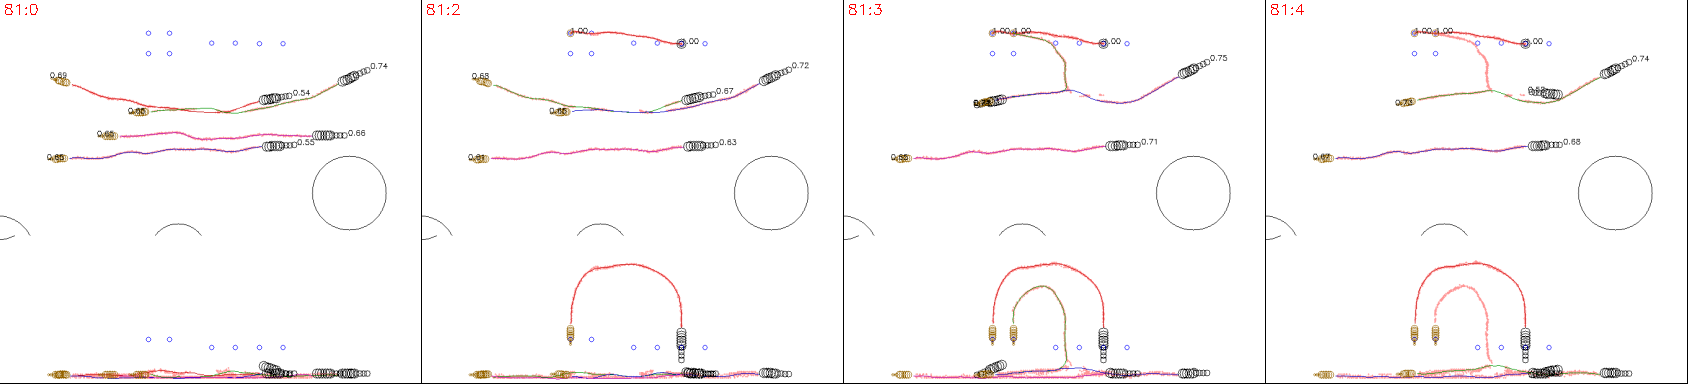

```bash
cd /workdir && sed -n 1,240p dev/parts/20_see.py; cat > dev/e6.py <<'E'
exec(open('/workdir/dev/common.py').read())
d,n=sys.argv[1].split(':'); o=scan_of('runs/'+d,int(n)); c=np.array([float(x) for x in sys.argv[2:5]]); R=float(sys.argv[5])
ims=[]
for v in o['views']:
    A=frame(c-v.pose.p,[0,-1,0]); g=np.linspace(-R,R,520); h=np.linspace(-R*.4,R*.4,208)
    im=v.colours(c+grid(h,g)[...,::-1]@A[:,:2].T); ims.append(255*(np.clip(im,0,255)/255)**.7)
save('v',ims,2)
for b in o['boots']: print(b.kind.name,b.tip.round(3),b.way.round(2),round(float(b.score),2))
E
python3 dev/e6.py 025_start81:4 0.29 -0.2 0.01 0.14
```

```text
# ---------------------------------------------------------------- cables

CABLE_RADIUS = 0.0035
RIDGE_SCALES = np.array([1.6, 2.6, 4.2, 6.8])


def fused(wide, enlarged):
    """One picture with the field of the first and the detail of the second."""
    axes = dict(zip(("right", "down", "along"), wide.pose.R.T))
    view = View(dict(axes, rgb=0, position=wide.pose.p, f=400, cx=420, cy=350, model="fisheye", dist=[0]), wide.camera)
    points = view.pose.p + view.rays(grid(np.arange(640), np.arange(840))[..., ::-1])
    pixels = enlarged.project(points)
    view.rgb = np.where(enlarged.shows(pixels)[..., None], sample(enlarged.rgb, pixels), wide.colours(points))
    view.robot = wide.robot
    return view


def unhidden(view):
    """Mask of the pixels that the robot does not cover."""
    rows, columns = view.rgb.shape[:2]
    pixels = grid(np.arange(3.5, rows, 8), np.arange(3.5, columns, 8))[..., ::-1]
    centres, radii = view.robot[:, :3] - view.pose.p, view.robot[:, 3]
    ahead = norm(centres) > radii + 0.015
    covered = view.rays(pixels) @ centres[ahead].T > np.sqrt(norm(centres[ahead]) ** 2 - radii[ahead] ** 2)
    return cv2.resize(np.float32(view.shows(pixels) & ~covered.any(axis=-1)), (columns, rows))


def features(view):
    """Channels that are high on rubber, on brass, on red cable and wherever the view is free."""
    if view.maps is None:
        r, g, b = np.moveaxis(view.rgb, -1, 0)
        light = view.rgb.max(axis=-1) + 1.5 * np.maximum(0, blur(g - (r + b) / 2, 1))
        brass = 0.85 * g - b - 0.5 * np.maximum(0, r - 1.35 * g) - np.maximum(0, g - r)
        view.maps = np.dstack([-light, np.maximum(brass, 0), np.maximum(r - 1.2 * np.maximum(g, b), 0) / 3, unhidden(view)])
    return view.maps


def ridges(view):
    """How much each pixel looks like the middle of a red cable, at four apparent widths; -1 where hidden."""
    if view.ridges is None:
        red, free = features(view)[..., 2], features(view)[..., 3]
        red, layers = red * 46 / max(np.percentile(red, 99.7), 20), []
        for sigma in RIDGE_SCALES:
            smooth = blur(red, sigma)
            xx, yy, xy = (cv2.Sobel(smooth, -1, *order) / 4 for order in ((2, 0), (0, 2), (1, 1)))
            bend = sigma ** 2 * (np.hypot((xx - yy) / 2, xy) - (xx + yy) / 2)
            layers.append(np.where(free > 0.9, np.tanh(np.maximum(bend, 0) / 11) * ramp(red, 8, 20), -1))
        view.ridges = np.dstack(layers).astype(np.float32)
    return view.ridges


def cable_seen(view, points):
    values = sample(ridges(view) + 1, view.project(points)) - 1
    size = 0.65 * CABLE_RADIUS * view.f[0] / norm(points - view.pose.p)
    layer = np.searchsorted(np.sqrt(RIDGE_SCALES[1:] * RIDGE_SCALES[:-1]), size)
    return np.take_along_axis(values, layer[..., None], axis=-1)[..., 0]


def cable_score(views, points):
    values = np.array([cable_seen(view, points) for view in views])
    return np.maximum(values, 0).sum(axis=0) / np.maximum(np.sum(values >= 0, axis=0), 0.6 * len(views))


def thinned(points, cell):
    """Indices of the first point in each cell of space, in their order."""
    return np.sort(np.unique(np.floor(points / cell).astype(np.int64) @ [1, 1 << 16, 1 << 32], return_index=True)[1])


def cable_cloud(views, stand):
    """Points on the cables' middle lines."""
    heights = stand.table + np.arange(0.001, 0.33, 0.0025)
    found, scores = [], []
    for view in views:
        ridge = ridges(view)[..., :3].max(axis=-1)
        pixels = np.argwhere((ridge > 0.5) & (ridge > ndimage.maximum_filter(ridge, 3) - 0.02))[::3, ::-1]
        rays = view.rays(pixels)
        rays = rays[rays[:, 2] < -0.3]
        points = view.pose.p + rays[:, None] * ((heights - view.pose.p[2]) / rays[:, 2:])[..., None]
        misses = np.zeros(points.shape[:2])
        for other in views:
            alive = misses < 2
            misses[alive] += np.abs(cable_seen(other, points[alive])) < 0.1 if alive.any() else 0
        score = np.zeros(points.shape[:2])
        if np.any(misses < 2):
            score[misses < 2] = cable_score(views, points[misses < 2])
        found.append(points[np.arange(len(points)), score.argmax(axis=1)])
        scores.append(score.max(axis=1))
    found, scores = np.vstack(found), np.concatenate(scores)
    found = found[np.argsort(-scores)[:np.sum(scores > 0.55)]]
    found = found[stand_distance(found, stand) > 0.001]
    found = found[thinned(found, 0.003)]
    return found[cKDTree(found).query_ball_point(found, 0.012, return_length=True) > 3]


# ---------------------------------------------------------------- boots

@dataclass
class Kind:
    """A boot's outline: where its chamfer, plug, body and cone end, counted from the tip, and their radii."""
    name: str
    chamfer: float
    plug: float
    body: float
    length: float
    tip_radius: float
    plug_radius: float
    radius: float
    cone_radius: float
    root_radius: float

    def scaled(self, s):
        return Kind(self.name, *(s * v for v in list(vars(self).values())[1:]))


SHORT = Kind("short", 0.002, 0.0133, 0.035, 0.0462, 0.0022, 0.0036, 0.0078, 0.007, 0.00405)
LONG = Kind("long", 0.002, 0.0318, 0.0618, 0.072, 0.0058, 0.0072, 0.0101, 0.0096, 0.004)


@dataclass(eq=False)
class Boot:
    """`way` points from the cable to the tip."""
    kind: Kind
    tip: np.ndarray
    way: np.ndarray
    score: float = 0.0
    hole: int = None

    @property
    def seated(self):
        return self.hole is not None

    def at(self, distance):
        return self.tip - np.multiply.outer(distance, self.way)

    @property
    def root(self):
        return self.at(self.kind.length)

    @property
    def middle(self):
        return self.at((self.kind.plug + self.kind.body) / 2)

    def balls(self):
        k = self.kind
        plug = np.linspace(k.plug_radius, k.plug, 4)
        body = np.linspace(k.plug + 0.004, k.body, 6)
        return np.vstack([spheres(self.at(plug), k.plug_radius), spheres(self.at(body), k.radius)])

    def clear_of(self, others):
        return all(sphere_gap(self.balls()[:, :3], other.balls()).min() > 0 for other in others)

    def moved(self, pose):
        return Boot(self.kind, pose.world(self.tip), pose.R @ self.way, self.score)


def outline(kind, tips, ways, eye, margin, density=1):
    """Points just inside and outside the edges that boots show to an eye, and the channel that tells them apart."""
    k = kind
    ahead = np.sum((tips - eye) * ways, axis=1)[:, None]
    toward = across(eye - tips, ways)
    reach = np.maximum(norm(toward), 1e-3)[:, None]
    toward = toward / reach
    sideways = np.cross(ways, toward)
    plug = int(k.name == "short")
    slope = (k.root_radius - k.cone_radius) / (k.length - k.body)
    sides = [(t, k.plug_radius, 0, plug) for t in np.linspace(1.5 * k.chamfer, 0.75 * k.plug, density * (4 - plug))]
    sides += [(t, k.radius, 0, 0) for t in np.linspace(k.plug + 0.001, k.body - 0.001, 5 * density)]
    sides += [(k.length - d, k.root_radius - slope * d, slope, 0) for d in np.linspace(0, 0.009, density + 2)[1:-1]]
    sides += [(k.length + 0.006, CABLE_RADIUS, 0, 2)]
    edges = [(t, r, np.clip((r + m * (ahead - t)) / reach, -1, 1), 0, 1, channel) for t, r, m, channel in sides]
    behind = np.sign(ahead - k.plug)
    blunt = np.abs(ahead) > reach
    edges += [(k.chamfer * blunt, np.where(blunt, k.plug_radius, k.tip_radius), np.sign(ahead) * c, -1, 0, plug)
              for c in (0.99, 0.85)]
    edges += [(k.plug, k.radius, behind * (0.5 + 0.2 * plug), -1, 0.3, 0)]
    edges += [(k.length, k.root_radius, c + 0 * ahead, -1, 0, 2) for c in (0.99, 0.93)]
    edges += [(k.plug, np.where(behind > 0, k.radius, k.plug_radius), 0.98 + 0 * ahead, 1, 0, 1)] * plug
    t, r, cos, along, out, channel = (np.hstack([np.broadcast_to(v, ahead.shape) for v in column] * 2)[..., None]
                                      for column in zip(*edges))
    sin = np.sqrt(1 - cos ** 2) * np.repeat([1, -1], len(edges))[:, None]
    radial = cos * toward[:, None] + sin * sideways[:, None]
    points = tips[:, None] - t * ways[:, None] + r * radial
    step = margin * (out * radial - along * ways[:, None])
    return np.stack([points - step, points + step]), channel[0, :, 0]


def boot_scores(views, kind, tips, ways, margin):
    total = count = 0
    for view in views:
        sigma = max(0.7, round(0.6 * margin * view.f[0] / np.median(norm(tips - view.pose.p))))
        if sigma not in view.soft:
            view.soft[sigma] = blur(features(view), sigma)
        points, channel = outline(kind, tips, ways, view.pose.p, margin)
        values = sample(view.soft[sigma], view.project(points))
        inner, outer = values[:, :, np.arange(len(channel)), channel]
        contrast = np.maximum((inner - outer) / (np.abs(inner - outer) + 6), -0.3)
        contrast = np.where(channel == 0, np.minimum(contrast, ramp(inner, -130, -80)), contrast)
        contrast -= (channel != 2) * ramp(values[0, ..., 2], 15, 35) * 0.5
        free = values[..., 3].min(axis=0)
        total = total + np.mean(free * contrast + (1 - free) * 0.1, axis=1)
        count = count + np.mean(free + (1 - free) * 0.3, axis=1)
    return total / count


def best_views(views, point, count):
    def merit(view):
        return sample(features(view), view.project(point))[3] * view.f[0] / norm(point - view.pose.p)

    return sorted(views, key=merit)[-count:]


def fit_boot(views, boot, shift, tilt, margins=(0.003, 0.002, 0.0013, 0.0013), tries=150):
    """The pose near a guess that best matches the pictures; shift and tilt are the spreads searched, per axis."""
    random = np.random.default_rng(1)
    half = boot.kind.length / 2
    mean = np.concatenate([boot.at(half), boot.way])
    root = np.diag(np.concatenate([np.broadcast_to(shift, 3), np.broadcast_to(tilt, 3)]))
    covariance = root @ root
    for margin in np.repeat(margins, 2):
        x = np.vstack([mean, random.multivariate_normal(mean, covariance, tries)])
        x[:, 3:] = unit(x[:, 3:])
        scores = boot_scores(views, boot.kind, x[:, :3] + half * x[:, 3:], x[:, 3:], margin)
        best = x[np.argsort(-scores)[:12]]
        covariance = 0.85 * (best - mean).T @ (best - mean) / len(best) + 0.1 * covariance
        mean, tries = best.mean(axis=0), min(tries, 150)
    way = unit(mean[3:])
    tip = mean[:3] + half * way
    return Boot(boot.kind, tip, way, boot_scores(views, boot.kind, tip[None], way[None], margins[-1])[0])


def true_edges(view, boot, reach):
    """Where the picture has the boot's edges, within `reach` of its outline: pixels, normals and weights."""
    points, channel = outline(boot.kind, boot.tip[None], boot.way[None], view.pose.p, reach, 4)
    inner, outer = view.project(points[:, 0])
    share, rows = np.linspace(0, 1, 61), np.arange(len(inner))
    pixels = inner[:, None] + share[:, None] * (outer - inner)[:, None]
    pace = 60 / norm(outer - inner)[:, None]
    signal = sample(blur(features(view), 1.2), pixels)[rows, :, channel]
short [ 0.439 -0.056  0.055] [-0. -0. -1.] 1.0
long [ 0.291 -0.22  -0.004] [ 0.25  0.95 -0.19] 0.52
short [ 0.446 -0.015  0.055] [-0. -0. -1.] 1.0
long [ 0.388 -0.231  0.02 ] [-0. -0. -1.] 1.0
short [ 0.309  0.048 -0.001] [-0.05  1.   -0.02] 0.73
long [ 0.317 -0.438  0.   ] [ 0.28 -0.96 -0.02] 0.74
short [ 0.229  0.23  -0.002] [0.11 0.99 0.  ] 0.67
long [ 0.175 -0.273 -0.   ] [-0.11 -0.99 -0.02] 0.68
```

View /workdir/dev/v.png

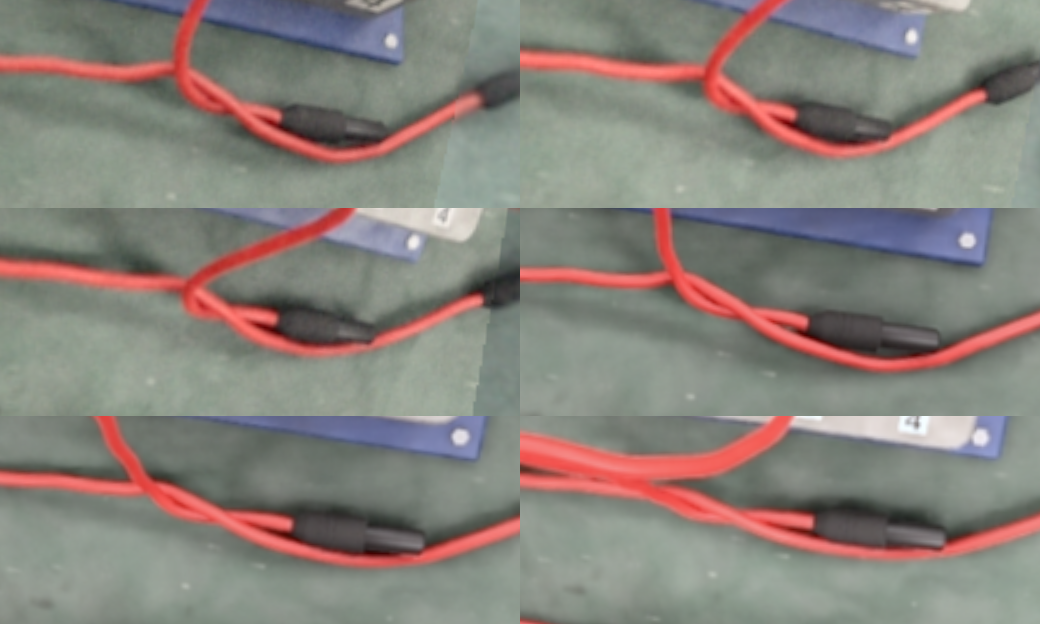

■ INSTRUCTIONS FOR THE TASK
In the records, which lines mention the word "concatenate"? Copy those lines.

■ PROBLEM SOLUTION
    found, scores = np.vstack(found), np.concatenate(scores)
    mean = np.concatenate([boot.at(half), boot.way])
    root = np.diag(np.concatenate([np.broadcast_to(shift, 3), np.broadcast_to(tilt, 3)]))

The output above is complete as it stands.